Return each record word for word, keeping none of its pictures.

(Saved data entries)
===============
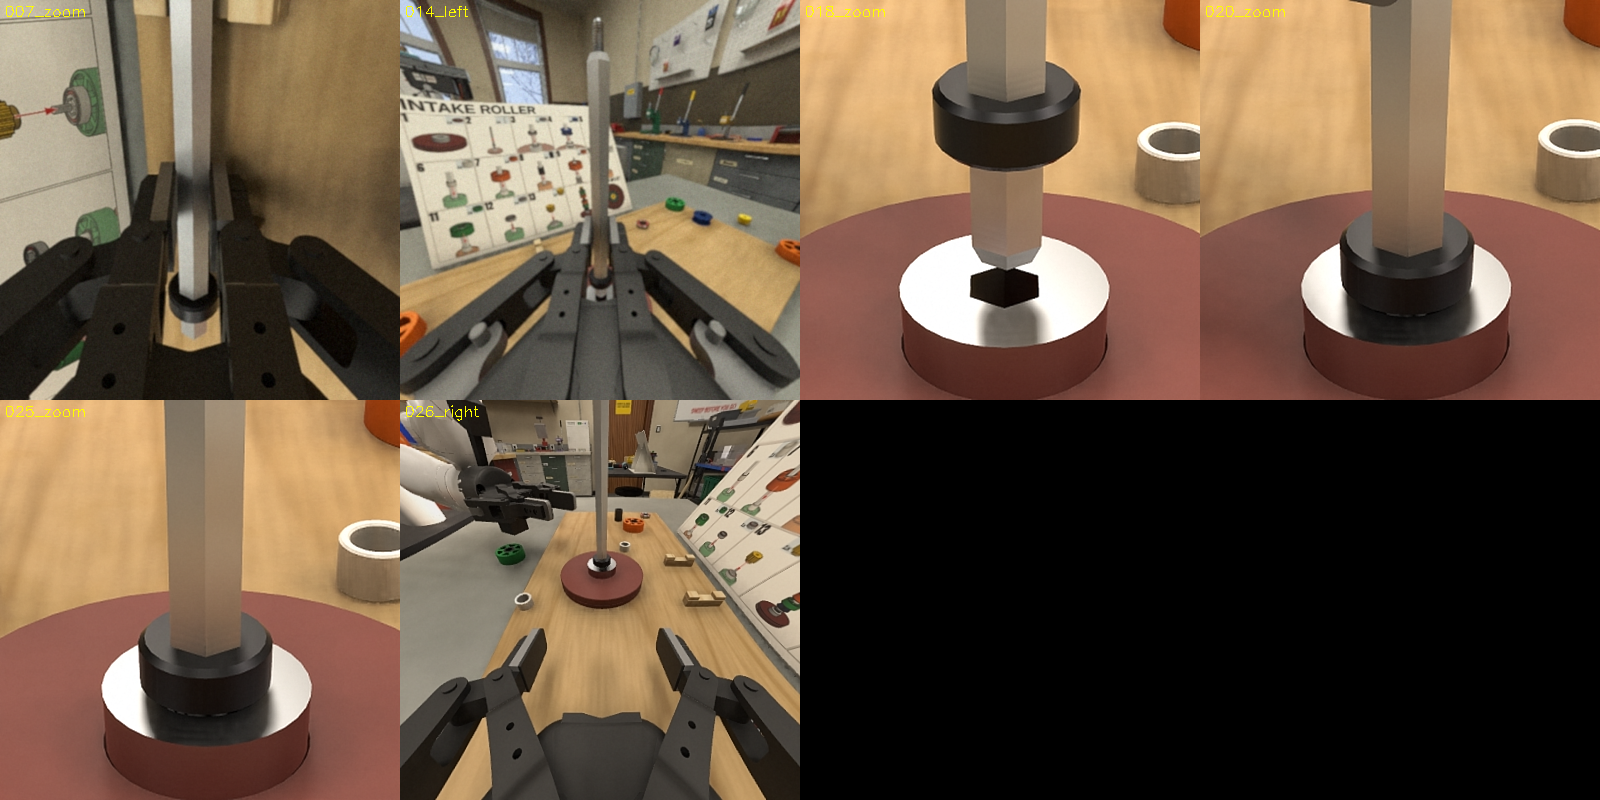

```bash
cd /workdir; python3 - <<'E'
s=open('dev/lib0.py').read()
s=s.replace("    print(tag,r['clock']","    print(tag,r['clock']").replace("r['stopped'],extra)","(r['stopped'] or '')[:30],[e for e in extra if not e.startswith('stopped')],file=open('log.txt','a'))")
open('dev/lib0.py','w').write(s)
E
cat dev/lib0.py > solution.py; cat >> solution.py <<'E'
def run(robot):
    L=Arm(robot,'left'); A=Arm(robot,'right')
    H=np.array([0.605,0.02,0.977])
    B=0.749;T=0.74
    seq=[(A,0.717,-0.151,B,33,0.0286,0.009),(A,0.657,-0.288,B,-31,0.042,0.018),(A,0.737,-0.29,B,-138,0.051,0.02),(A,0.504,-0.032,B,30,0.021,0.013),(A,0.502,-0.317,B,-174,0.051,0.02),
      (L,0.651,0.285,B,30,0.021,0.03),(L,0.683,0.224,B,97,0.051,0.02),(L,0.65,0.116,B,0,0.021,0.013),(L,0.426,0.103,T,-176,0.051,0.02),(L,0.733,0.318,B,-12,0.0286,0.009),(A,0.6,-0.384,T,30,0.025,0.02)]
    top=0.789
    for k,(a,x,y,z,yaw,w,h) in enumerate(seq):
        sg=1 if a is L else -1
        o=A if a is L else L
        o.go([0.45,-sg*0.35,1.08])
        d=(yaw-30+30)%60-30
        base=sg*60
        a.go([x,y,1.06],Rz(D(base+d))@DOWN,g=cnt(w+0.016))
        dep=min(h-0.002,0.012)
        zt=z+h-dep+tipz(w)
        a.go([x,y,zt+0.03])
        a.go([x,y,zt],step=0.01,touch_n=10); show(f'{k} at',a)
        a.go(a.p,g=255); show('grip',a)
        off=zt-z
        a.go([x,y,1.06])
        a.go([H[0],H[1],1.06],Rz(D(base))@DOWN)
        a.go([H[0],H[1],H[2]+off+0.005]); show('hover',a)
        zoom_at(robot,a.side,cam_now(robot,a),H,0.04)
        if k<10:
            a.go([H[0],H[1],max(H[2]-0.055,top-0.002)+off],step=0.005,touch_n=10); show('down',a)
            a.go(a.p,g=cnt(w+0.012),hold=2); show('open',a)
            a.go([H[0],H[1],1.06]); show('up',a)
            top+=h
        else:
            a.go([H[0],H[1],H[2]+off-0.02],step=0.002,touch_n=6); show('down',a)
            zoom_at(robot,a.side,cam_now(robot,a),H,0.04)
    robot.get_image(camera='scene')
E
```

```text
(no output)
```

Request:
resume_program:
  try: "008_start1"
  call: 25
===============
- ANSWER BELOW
```bash
cd /workdir; python3 - <<'E'
s=open('dev/lib0.py').read()
s=s.replace("    print(tag,r['clock']","    print(tag,r['clock']").replace("r['stopped'],extra)","(r['stopped'] or '')[:30],[e for e in extra if not e.startswith('stopped')],file=open('log.txt','a'))")
open('dev/lib0.py','w').write(s)
E
cat dev/lib0.py > solution.py; cat >> solution.py <<'E'
def run(robot):
    L=Arm(robot,'left'); A=Arm(robot,'right')
    H=np.array([0.605,0.02,0.977])
    B=0.749;T=0.74
    seq=[(A,0.717,-0.151,B,33,0.0286,0.009),(A,0.657,-0.288,B,-31,0.042,0.018),(A,0.737,-0.29,B,-138,0.051,0.02),(A,0.504,-0.032,B,30,0.021,0.013),(A,0.502,-0.317,B,-174,0.051,0.02),
      (L,0.651,0.285,B,30,0.021,0.03),(L,0.683,0.224,B,97,0.051,0.02),(L,0.65,0.116,B,0,0.021,0.013),(L,0.426,0.103,T,-176,0.051,0.02),(L,0.733,0.318,B,-12,0.0286,0.009),(A,0.6,-0.384,T,30,0.025,0.02)]
    top=0.789
    for k,(a,x,y,z,yaw,w,h) in enumerate(seq):
        sg=1 if a is L else -1
        o=A if a is L else L
        o.go([0.45,-sg*0.35,1.08])
        d=(yaw-30+30)%60-30
        base=sg*60
        a.go([x,y,1.06],Rz(D(base+d))@DOWN,g=cnt(w+0.016))
        dep=min(h-0.002,0.012)
        zt=z+h-dep+tipz(w)
        a.go([x,y,zt+0.03])
        a.go([x,y,zt],step=0.01,touch_n=10); show(f'{k} at',a)
        a.go(a.p,g=255); show('grip',a)
        off=zt-z
        a.go([x,y,1.06])
        a.go([H[0],H[1],1.06],Rz(D(base))@DOWN)
        a.go([H[0],H[1],H[2]+off+0.005]); show('hover',a)
        zoom_at(robot,a.side,cam_now(robot,a),H,0.04)
        if k<10:
            a.go([H[0],H[1],max(H[2]-0.055,top-0.002)+off],step=0.005,touch_n=10); show('down',a)
            a.go(a.p,g=cnt(w+0.012),hold=2); show('open',a)
            a.go([H[0],H[1],1.06]); show('up',a)
            top+=h
        else:
            a.go([H[0],H[1],H[2]+off-0.02],step=0.002,touch_n=6); show('down',a)
            zoom_at(robot,a.side,cam_now(robot,a),H,0.04)
    robot.get_image(camera='scene')
E
```

```text
(no output)
```

Request:
resume_program:
  try: "008_start1"
  call: 25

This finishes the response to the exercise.